Computational modeling of ultraviolet light-emitting diode (UV-LED) reactor for water treatment

Abstract

The ultraviolet light emitting diode (UV-LED) has recently emerged as a new UV source. It offers design flexibility due to its small size and ability to alter its radiation profile. In view of the variety of design possibilities for a UV-LED reactor, a computational model could be of great value for simulating the reactor and providing insight into its performance. Given the UV-LED's ability to emit various radiation wavelengths and because it is a directional UV source, the challenges of simulation for UV-LEDs are greater than those for UV lamps, which typically have a single wavelength and an almost radial radiation profile. This study proposes a method of simulating UV-LED reactors in the Eulerian framework through the integration of the kinetic, hydrodynamic, and radiation models, representing UV-LED systems.

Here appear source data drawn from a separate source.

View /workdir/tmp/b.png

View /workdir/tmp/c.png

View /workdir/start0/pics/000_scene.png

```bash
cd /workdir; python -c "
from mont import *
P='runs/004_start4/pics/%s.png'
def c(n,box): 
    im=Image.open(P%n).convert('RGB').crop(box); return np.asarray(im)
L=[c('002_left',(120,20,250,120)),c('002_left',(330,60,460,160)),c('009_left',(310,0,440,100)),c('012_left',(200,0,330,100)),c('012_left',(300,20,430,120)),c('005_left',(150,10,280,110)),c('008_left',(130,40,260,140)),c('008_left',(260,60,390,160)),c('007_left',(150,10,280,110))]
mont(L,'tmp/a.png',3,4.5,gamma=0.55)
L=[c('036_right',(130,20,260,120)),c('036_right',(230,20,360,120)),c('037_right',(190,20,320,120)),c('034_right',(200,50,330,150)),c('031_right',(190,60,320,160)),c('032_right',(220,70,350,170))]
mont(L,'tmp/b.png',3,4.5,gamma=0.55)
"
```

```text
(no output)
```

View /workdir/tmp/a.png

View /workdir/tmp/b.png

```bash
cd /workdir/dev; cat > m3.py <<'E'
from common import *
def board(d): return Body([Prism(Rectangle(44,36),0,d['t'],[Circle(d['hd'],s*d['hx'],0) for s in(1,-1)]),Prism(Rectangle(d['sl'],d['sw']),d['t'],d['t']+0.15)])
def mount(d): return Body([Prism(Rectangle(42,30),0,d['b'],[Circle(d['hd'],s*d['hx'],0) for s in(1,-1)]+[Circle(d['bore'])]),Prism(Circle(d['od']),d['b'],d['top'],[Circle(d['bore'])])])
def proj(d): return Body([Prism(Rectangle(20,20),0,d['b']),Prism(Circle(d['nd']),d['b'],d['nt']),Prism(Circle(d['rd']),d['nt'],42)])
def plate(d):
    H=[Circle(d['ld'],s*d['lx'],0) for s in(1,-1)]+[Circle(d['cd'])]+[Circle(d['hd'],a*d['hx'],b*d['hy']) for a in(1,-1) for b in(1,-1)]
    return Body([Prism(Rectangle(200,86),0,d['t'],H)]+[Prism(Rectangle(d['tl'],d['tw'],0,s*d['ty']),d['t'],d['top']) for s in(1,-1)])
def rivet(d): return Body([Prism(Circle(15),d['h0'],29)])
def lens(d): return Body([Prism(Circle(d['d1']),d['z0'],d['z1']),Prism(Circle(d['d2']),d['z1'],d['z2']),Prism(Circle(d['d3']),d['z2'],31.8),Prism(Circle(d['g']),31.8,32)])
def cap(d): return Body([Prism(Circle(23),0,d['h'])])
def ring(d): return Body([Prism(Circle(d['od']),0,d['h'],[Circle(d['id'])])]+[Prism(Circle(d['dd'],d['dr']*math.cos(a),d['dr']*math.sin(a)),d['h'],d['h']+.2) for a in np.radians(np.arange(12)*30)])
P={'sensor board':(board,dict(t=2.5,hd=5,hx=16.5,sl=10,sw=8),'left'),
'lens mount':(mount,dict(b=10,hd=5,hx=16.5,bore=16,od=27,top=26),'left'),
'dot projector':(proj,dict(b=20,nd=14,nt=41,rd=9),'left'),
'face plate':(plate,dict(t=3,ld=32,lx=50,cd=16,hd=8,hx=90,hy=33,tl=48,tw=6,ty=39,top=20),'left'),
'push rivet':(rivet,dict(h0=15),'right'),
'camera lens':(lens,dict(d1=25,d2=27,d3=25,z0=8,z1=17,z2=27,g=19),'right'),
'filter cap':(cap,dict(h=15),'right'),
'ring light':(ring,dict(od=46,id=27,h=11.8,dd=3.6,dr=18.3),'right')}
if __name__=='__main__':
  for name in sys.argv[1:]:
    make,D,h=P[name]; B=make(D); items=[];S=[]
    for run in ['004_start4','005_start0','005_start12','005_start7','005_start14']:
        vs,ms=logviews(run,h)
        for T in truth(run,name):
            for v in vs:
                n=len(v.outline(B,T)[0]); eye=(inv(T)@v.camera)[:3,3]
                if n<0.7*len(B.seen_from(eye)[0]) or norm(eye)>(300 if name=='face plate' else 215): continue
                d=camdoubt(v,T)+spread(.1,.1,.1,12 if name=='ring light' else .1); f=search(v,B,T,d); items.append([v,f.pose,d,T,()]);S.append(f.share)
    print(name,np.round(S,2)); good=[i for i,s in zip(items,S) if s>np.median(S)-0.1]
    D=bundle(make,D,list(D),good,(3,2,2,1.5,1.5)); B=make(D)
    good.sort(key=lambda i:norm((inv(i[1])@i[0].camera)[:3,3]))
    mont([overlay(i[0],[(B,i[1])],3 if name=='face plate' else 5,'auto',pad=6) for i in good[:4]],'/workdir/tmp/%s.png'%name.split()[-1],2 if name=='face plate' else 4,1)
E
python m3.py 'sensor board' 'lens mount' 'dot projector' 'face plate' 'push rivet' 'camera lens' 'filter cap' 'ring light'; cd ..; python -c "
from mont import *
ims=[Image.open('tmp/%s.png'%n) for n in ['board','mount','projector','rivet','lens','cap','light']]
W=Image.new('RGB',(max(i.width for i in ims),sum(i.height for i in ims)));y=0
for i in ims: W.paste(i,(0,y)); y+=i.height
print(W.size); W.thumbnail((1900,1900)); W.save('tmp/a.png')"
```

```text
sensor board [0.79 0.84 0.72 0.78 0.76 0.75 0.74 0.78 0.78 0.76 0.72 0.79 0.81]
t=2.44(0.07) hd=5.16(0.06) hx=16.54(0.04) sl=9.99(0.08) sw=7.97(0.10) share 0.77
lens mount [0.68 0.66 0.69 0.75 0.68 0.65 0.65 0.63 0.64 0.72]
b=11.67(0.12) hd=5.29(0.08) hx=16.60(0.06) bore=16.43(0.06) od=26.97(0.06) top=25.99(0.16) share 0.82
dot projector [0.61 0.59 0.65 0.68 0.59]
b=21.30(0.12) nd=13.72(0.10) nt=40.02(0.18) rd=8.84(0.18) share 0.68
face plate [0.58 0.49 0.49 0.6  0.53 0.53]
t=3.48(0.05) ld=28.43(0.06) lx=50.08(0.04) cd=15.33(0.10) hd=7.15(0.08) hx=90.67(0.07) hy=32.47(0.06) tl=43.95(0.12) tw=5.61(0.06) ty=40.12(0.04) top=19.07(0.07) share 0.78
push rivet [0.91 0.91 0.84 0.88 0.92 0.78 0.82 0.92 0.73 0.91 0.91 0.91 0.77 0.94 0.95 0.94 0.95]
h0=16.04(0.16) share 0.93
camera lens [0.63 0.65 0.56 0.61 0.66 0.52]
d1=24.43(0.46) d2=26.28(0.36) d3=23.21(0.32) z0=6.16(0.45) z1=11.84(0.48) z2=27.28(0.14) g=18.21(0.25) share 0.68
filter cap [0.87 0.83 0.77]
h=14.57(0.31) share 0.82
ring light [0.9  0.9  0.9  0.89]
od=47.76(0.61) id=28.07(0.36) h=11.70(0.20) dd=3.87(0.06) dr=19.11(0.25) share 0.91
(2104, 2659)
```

Additionally, the concept of an ideal UV-LED system is proposed, which can provide insight into the efficiency of any UV-LED reactor design concept. The integrated model of reactor performance is evaluated through experimental studies of challenge organisms (e.g., Escherichia coli and MS2) in two UV-LED reactors under different operating conditions, including flow rates, flow regimes, radiant powers, and UV-LED configurations. The close agreement between the numerical predictions and experimental data demonstrates the ability of the proposed method to simulate UV-LED reactor performance.